Ce que ça change pour vous — concrètement
Cette décision a des implications pratiques immédiates. Si vous êtes propriétaire d'un terrain qui supporte une servitude de passage pour cause d'enclave, vous devez impérativement réclamer une indemnité si vous voulez être indemnisé. Ne comptez pas sur le juge pour le faire à votre place.
- Propriétaire bailleur : Si votre locataire utilise un chemin traversant votre terrain, et que ce chemin se dégrade, vous pouvez demander une indemnité au propriétaire du fonds dominant. Attention : le locataire n'a pas qualité pour réclamer cette indemnité, c'est à vous de le faire.
- Acquéreur : Avant d'acheter une propriété enclavée, vérifiez si une indemnité a déjà été négociée. Si ce n'est pas le cas, vous pourriez être réclamé ultérieurement. Prévoyez une clause dans l'acte de vente pour que le vendeur garantisse l'absence de demande d'indemnité.
- Copropriétaire : Si le passage emprunte des parties communes, l'indemnité revient au syndicat des copropriétaires, qui doit agir en justice pour la réclamer.
Si vous êtes dans cette situation, vous devez agir vite. Le délai de prescription pour réclamer l'indemnité est de cinq ans à compter de la date où le dommage s'est manifesté. Ne tardez pas : rassemblez les preuves (photos, factures de réparation, attestations) et consultez un avocat spécialisé en droit immobilier.
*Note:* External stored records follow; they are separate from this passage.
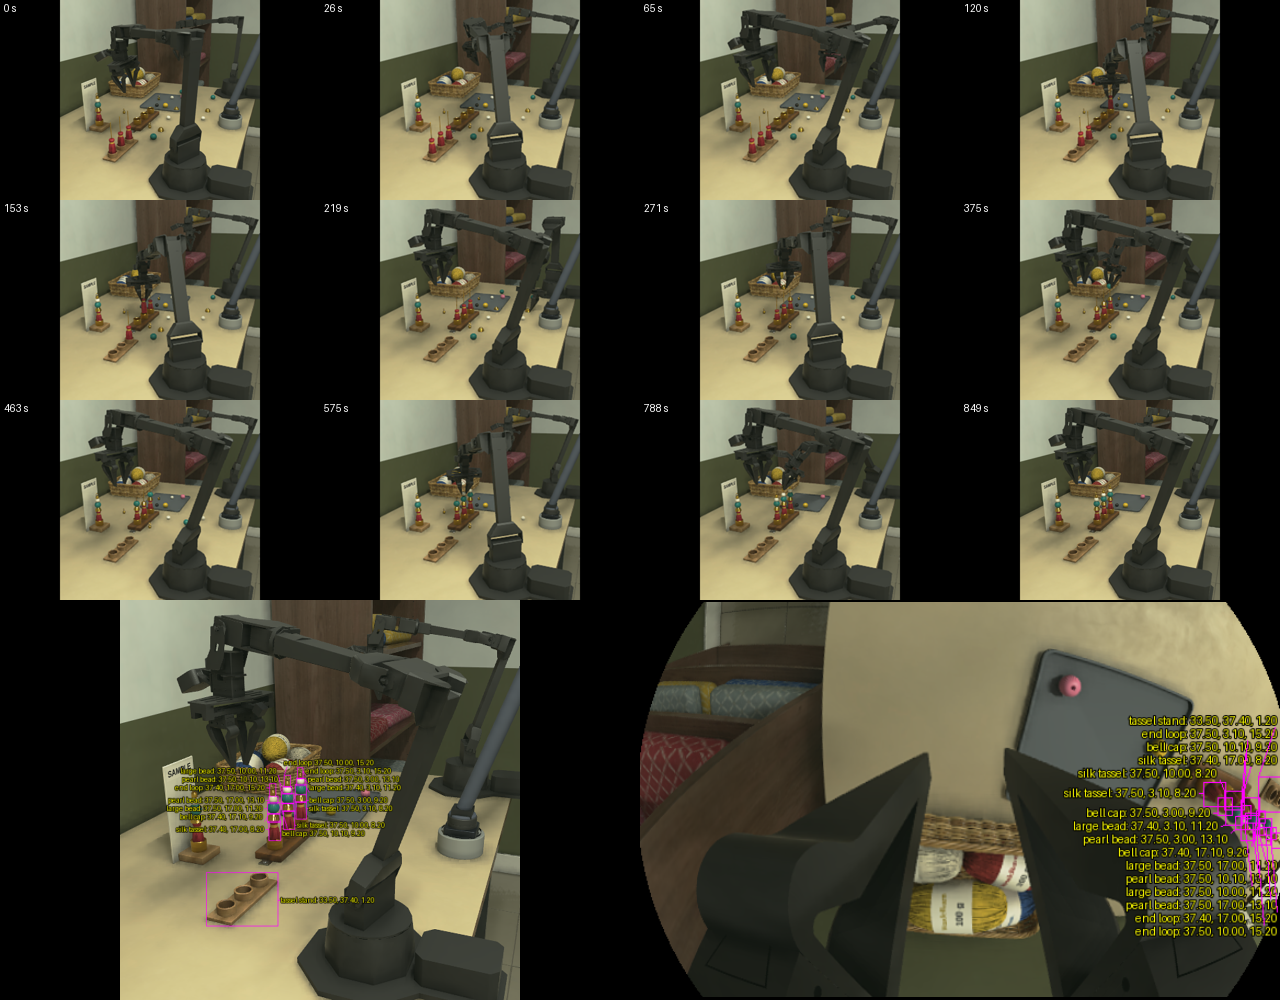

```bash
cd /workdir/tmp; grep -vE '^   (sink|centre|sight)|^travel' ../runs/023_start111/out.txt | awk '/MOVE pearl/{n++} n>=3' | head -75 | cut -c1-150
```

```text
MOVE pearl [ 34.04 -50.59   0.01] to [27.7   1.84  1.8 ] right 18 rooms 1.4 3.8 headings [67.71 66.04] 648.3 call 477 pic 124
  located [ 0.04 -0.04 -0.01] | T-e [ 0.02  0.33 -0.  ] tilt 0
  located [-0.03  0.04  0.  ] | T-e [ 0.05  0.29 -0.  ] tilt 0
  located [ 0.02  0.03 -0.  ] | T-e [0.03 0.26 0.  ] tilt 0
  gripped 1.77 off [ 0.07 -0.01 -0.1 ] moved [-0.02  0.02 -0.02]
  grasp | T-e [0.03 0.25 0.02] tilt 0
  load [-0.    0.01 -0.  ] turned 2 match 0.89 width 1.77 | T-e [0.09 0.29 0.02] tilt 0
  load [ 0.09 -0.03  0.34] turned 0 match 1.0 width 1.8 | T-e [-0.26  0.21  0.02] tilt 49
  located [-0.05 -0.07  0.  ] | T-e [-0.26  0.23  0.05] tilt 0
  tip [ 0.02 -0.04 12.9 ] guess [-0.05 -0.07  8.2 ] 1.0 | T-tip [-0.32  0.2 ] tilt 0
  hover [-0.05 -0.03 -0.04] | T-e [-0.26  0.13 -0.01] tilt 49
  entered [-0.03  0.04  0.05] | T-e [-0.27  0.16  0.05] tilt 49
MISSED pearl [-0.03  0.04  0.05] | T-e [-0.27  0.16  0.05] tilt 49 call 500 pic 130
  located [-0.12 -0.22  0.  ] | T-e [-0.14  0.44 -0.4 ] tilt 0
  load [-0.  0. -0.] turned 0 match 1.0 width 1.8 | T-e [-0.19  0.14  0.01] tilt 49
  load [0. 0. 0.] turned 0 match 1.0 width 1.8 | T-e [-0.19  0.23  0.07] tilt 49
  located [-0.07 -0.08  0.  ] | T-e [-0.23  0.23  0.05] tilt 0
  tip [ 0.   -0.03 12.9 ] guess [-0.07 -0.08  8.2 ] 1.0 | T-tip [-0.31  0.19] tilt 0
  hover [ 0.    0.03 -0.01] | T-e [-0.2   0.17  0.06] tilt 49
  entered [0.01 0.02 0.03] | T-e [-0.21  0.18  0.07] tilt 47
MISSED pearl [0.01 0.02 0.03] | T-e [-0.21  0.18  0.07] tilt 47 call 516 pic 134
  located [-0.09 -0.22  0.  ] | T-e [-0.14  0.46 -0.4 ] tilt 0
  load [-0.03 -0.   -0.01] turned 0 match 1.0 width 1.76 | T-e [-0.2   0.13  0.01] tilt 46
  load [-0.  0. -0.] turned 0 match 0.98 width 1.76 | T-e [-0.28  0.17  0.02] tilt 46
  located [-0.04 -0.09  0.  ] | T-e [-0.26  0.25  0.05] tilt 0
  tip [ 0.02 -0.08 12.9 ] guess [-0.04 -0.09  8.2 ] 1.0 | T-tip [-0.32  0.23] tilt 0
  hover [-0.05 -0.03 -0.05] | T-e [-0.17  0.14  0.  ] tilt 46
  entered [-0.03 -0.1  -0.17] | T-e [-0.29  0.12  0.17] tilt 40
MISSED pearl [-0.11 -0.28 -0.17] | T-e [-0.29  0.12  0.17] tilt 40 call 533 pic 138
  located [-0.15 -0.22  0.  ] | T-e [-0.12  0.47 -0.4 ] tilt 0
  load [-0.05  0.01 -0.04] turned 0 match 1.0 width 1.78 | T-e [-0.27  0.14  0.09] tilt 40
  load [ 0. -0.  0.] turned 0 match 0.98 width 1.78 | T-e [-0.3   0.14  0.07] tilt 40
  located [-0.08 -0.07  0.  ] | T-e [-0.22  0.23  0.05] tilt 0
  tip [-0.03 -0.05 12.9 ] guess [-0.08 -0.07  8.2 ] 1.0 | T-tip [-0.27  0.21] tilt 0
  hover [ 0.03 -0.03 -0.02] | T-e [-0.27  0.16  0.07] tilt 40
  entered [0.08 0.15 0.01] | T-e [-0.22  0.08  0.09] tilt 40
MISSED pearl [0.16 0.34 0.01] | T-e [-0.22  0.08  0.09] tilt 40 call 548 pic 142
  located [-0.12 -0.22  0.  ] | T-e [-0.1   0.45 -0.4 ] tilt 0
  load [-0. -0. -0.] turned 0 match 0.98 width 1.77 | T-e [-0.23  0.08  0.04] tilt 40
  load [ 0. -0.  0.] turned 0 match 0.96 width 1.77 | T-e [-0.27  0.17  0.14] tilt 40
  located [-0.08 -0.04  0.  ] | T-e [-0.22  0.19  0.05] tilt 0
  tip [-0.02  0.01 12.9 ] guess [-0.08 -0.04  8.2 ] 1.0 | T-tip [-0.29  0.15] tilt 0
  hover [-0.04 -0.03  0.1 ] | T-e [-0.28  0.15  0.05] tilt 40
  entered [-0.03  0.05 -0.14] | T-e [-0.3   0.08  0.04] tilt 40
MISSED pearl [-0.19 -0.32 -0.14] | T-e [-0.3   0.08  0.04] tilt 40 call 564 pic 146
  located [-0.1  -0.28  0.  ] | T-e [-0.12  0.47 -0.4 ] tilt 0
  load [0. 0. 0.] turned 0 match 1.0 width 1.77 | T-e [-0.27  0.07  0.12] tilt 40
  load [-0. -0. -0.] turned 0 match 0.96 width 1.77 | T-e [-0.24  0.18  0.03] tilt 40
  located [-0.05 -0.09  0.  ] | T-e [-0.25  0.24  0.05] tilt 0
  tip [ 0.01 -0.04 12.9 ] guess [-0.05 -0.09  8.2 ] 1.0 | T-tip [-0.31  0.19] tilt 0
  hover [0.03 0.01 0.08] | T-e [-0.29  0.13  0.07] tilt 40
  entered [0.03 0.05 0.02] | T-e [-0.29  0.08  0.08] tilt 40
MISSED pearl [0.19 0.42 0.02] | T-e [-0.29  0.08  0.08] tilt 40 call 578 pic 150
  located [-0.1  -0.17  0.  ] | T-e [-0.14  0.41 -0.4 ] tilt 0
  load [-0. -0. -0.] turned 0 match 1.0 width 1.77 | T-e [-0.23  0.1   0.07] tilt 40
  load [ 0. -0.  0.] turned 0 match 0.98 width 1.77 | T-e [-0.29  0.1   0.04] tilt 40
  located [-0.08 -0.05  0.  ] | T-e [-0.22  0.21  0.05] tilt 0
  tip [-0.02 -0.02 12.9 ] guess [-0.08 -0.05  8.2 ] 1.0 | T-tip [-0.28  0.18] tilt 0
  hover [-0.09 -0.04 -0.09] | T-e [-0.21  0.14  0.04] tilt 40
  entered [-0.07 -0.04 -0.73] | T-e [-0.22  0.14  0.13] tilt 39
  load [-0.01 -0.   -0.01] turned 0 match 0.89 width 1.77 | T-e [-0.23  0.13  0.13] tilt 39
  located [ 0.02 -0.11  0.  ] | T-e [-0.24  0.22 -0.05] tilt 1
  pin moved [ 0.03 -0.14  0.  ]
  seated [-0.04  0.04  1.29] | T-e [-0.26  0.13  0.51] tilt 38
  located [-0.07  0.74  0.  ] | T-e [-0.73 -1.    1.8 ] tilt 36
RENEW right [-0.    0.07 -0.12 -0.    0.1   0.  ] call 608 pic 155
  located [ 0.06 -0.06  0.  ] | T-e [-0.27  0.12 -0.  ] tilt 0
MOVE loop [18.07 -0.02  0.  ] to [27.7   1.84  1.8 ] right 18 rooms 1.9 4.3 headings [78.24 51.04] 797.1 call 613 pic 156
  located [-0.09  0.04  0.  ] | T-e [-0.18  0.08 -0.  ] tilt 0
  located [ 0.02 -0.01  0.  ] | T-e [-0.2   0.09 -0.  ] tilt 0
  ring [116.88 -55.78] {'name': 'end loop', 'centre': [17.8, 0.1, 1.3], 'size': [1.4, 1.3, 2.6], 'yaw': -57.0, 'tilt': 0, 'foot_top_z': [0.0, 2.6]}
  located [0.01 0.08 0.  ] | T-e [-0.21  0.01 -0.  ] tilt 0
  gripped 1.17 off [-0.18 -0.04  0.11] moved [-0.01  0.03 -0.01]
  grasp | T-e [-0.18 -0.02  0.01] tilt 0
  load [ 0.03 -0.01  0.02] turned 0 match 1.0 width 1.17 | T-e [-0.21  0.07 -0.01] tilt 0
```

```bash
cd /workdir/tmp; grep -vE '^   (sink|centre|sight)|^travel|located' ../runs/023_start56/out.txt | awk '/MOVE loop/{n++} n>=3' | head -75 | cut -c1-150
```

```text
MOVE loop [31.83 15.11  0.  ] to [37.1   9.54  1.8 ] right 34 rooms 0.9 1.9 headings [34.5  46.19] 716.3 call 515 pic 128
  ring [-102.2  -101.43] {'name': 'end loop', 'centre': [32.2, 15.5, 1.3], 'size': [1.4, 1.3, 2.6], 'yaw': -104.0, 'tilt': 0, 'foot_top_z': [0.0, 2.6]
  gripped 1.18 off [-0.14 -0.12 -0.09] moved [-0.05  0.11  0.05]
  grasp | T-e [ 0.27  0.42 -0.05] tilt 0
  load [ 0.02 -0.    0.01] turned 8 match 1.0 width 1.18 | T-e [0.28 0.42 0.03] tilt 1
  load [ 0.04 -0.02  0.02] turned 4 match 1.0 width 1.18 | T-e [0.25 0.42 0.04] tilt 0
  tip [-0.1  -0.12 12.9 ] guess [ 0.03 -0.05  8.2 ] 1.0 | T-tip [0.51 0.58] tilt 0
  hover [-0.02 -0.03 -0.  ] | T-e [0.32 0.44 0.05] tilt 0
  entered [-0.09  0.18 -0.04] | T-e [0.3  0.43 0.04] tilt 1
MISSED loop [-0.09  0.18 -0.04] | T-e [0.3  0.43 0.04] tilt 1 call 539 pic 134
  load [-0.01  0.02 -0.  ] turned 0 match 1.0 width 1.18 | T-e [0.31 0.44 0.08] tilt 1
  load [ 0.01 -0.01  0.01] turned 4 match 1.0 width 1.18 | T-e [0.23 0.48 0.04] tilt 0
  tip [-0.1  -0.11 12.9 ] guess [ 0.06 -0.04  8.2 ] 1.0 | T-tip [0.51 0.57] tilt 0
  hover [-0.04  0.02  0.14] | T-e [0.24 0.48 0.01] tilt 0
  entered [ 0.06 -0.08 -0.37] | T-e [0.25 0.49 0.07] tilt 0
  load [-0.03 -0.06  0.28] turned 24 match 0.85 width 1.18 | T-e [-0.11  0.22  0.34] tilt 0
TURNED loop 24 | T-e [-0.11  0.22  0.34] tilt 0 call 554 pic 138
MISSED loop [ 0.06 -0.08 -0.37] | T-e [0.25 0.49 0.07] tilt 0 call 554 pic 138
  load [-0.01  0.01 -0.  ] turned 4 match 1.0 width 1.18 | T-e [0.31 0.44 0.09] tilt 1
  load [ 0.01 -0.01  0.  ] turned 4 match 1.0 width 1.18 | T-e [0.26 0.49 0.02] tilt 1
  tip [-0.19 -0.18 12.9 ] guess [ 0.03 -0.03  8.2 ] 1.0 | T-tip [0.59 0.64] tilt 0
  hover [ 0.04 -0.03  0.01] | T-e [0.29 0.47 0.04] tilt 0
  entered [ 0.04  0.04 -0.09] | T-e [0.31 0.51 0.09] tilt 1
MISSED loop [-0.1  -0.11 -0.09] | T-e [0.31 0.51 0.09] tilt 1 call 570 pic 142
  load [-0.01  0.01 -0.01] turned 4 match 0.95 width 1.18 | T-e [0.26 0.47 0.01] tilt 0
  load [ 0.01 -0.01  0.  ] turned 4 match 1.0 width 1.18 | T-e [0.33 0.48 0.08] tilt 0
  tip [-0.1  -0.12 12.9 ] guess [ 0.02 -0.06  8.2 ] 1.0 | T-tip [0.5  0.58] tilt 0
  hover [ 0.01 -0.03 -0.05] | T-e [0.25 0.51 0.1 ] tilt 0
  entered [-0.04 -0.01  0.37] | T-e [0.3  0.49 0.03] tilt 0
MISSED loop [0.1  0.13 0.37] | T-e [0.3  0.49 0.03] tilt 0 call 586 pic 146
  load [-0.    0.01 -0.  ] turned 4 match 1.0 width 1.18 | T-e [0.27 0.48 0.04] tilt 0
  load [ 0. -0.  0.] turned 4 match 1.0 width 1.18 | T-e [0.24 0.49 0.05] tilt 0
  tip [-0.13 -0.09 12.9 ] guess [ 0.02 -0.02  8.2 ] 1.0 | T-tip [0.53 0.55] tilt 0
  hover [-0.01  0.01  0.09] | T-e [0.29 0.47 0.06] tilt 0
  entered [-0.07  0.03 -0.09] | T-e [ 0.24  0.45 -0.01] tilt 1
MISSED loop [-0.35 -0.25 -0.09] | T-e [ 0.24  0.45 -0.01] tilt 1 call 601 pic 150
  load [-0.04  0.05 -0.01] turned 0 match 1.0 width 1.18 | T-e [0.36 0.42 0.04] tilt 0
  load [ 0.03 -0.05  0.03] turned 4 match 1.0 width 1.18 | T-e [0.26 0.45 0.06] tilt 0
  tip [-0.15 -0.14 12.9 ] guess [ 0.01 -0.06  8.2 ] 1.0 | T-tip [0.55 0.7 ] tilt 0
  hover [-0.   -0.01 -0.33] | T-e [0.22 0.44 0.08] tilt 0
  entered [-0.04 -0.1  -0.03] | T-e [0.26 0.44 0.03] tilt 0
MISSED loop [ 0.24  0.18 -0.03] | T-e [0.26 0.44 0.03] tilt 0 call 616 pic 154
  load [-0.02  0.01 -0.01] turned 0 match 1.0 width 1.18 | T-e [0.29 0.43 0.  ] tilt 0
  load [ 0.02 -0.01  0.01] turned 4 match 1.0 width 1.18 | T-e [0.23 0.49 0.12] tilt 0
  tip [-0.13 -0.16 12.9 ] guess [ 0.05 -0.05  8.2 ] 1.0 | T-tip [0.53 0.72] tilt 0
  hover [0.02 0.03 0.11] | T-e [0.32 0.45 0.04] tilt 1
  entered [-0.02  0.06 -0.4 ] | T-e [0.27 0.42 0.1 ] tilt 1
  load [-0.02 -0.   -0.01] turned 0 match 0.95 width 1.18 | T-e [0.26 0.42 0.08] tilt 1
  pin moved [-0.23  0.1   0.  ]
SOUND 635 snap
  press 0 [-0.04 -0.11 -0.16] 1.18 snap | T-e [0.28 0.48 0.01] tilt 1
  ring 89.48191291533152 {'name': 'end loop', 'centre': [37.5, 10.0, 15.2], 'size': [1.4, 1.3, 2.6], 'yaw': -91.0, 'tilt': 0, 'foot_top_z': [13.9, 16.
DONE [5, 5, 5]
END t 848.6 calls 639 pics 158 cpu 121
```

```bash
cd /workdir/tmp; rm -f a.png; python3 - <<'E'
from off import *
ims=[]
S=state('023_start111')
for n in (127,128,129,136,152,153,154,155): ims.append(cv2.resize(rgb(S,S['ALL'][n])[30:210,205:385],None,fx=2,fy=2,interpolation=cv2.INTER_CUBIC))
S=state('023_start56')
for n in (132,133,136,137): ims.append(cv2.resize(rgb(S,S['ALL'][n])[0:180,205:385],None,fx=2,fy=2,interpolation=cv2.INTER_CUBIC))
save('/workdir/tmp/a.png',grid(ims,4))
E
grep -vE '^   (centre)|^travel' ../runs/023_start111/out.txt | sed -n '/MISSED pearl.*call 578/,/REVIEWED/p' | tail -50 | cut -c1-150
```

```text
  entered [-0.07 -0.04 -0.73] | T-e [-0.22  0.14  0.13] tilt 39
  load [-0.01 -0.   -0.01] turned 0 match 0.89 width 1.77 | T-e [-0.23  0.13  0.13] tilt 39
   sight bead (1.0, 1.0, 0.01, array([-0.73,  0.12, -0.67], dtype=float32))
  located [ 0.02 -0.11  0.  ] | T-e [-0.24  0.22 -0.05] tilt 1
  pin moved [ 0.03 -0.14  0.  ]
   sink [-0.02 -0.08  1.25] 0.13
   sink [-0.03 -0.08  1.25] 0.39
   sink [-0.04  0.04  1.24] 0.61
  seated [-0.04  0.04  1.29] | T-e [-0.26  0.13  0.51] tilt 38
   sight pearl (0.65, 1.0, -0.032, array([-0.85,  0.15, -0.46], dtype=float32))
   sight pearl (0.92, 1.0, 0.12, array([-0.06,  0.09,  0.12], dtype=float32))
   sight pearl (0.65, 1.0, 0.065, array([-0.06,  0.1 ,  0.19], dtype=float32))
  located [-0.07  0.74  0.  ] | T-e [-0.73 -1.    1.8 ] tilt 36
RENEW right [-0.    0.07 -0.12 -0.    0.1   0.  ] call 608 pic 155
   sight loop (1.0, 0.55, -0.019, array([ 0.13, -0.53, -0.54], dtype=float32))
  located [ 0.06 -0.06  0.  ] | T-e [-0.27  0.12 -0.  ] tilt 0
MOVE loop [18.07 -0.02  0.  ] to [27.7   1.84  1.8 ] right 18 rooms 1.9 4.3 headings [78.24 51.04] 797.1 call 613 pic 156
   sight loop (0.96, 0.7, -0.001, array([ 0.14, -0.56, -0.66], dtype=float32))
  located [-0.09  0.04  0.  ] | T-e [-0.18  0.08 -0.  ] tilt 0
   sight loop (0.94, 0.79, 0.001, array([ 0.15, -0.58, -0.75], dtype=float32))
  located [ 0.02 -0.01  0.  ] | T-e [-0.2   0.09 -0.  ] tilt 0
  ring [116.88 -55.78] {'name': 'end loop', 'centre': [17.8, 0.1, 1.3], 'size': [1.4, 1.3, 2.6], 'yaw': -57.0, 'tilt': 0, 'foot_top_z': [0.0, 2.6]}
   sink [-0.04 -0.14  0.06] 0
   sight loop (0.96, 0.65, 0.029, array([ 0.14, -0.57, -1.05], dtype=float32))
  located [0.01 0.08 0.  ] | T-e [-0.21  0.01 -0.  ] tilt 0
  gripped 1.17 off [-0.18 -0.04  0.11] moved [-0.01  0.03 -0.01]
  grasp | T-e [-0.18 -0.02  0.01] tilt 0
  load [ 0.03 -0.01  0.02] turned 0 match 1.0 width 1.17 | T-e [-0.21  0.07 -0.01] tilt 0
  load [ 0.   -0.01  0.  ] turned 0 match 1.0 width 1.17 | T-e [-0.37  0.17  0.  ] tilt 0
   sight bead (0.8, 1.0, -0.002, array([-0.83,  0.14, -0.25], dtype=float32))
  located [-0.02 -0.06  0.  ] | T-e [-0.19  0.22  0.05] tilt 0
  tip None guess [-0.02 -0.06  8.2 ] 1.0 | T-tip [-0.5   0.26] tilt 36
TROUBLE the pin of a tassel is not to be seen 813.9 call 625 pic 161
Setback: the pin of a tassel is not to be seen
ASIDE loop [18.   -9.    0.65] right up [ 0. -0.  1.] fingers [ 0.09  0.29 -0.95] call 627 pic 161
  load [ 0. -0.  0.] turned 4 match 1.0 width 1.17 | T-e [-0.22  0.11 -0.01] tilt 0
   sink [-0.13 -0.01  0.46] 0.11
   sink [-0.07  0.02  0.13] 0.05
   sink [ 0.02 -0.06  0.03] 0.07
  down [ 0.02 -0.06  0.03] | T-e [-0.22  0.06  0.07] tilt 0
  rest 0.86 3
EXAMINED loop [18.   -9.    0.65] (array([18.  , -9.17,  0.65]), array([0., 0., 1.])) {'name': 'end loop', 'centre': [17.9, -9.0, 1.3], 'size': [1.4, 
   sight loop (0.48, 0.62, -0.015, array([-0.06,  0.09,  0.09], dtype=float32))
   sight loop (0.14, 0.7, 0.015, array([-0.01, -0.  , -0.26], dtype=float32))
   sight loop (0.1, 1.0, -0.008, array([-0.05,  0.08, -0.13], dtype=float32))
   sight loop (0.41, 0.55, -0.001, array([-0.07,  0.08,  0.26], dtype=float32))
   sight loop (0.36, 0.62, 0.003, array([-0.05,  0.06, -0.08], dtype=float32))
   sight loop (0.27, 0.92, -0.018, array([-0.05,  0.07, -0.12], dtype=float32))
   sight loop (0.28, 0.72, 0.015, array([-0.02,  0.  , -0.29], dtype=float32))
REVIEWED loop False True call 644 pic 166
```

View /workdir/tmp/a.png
Quatre conseils pour éviter ce type de litige
- Négociez un accord écrit avant tout passage : Avant d'utiliser un chemin privé, signez une convention de passage avec le propriétaire, fixant le montant de l'indemnité et les modalités d'entretien. Cela évite les malentendus.
- Faites constater l'état des lieux par huissier : Avant et après les travaux ou l'usage intensif, un constat d'huissier vous permettra de prouver l'aggravation du dommage. Comptez environ 200 € pour un constat simple.
- Chiffrez votre préjudice dès le départ : Si vous subissez un dommage, évaluez-le rapidement (devis de réparation, perte de jouissance) et demandez une indemnité précise dans vos conclusions. Un juge ne peut pas accorder plus que ce qui est demandé.
- Consultez un avocat dès les premiers signes de conflit : Une simple lettre recommandée peut suffire à débloquer la situation. Mais si le litige s'envenime, un avocat vous aidera à formuler vos demandes correctement. Une consultation de 30 minutes peut vous éclairer sur vos droits.